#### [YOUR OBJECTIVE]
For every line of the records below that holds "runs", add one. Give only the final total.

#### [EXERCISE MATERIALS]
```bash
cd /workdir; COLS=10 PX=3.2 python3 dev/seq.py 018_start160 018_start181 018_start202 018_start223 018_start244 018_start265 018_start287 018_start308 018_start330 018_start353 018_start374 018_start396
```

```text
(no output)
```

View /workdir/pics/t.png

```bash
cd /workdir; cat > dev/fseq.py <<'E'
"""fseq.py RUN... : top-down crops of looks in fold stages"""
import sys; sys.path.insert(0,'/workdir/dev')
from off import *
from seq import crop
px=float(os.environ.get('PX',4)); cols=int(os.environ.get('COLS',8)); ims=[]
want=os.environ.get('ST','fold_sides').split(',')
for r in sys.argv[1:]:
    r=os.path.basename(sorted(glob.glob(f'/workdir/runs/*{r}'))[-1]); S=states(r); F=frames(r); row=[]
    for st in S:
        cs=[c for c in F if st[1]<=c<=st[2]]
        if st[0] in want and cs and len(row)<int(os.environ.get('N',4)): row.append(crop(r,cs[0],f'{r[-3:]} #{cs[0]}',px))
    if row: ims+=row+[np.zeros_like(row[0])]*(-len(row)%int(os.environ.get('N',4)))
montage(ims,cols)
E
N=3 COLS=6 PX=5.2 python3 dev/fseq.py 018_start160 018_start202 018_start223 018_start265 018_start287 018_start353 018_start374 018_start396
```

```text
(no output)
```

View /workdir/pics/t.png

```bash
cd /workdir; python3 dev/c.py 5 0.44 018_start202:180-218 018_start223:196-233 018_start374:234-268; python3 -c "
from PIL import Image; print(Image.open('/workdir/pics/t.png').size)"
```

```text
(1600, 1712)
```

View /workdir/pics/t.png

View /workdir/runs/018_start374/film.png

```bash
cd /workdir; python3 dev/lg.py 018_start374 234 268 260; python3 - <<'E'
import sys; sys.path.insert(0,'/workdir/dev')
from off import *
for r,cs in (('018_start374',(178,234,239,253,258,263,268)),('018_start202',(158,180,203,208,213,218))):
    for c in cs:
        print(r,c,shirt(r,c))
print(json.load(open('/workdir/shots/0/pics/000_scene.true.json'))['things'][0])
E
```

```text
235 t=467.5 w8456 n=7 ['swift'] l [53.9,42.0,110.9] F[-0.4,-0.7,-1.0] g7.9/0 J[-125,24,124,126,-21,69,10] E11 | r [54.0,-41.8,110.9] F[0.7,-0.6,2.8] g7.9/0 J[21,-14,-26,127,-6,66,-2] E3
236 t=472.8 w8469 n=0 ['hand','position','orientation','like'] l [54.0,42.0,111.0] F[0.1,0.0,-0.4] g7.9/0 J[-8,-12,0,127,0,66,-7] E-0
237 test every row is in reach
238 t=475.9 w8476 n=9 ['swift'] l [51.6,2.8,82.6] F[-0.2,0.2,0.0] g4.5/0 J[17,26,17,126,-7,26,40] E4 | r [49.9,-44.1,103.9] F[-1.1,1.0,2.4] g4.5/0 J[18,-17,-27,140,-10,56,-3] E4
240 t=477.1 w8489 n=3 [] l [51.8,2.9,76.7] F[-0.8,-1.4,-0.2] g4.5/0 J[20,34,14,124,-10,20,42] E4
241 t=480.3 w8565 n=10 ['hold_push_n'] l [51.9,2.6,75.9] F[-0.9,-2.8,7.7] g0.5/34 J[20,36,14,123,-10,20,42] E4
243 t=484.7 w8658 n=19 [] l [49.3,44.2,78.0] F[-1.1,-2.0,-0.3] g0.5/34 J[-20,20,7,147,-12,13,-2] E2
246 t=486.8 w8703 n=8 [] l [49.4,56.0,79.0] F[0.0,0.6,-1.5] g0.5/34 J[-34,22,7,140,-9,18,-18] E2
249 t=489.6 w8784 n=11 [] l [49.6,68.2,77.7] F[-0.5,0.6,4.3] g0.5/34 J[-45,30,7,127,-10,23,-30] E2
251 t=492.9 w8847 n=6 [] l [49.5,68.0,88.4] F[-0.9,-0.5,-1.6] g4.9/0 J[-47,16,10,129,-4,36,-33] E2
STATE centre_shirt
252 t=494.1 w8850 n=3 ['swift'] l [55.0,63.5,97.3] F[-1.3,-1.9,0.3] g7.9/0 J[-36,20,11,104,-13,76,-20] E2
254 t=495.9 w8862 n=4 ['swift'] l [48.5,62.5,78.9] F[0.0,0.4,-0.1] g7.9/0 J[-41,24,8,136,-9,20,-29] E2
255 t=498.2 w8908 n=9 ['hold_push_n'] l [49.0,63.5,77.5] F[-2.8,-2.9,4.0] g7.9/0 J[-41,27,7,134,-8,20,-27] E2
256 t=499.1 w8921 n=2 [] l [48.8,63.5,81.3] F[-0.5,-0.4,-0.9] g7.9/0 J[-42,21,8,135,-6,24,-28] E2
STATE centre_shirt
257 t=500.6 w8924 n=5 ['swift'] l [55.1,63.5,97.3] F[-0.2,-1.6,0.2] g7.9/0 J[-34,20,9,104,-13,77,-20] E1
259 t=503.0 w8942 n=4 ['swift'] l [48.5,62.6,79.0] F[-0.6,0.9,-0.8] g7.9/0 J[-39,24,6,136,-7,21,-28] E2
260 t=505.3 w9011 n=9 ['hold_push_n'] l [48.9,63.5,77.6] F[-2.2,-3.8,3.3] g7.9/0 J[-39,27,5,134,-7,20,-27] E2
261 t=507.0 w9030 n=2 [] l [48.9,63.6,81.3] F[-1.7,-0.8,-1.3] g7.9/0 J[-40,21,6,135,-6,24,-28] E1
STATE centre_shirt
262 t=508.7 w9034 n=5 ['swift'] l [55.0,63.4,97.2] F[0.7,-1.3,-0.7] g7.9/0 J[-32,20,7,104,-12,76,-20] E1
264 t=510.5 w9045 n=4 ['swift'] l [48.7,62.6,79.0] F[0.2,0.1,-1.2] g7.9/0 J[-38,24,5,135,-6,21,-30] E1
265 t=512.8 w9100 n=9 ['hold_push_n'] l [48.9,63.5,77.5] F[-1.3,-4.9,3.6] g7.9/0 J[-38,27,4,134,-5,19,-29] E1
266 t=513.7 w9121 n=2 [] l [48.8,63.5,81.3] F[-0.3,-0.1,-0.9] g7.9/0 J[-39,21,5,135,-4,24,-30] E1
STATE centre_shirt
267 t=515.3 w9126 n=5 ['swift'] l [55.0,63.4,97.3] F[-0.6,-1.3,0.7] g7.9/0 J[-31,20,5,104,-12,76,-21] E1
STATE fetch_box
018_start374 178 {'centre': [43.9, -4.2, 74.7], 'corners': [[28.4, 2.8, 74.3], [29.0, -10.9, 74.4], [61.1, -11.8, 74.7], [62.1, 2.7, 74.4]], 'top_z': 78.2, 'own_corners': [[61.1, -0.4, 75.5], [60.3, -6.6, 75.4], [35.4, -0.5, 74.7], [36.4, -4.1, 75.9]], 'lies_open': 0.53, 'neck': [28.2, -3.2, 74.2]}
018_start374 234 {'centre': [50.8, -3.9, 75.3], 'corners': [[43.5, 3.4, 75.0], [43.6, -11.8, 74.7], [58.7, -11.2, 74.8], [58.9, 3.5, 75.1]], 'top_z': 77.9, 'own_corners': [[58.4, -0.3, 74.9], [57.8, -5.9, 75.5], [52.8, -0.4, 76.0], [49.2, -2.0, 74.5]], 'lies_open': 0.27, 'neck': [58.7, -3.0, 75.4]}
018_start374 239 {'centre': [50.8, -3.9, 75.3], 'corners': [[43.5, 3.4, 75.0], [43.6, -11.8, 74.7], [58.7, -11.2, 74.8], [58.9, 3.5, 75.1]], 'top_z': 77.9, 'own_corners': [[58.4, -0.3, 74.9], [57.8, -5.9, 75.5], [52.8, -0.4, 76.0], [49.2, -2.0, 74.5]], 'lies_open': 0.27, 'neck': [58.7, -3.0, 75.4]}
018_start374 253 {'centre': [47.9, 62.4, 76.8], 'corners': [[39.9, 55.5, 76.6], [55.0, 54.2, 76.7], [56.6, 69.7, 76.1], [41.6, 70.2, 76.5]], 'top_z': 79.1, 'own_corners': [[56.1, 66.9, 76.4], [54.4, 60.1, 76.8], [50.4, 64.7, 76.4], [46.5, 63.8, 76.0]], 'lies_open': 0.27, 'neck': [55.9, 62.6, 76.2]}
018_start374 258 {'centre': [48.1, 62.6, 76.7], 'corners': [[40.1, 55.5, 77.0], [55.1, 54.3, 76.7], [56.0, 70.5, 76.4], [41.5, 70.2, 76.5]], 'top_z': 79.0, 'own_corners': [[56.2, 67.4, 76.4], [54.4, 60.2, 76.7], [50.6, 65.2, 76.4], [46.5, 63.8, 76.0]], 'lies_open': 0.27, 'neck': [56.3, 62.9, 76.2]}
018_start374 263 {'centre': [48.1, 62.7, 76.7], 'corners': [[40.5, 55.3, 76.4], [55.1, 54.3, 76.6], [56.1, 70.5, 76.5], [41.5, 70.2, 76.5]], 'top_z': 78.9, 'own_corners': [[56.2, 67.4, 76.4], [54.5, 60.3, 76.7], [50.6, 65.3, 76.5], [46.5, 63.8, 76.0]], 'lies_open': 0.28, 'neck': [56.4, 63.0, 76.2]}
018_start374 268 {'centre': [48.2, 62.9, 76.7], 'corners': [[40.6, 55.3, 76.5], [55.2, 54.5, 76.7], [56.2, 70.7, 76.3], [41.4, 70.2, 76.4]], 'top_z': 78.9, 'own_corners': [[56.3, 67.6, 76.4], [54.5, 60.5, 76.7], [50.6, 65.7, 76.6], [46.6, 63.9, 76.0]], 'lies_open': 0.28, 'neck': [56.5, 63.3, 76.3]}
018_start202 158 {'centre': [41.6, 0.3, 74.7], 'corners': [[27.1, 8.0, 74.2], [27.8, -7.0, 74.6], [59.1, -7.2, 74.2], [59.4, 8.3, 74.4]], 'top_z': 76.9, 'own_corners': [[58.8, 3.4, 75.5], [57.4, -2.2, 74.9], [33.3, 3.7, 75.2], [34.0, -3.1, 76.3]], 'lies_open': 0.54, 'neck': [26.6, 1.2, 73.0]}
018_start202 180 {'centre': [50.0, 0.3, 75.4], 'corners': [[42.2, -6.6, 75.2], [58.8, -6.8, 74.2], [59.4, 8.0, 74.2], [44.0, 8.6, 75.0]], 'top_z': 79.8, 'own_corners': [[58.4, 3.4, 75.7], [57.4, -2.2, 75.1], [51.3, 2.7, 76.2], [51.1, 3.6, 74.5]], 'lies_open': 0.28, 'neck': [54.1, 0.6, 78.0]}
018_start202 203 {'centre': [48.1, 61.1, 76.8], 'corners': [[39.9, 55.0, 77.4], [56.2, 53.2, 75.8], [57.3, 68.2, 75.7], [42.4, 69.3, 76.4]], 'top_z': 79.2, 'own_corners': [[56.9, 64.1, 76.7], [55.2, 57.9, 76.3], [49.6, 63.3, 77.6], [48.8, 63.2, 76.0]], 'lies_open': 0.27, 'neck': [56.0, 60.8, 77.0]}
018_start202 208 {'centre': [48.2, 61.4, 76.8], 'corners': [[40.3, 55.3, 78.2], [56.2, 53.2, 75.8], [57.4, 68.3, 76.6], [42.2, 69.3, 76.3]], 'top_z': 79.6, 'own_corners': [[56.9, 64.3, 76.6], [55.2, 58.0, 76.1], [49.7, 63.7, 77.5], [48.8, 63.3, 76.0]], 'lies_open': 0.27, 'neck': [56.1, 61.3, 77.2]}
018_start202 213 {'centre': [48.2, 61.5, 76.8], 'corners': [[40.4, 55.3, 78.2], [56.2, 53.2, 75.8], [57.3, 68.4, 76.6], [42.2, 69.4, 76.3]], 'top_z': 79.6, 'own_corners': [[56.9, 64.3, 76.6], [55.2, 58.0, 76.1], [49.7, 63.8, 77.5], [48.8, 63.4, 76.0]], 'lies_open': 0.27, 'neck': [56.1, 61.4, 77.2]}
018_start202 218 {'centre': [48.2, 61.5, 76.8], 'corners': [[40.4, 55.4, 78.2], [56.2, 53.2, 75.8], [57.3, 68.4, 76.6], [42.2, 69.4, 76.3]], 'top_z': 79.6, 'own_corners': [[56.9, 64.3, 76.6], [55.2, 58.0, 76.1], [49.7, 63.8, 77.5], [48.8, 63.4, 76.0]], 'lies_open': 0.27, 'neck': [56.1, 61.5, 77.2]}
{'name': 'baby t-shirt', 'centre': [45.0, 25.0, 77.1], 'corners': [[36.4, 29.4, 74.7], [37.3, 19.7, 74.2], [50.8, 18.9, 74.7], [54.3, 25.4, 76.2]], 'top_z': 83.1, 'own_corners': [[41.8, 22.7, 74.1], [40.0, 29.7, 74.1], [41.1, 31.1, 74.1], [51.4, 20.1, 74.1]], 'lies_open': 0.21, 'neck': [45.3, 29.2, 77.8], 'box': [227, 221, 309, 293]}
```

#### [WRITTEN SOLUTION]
2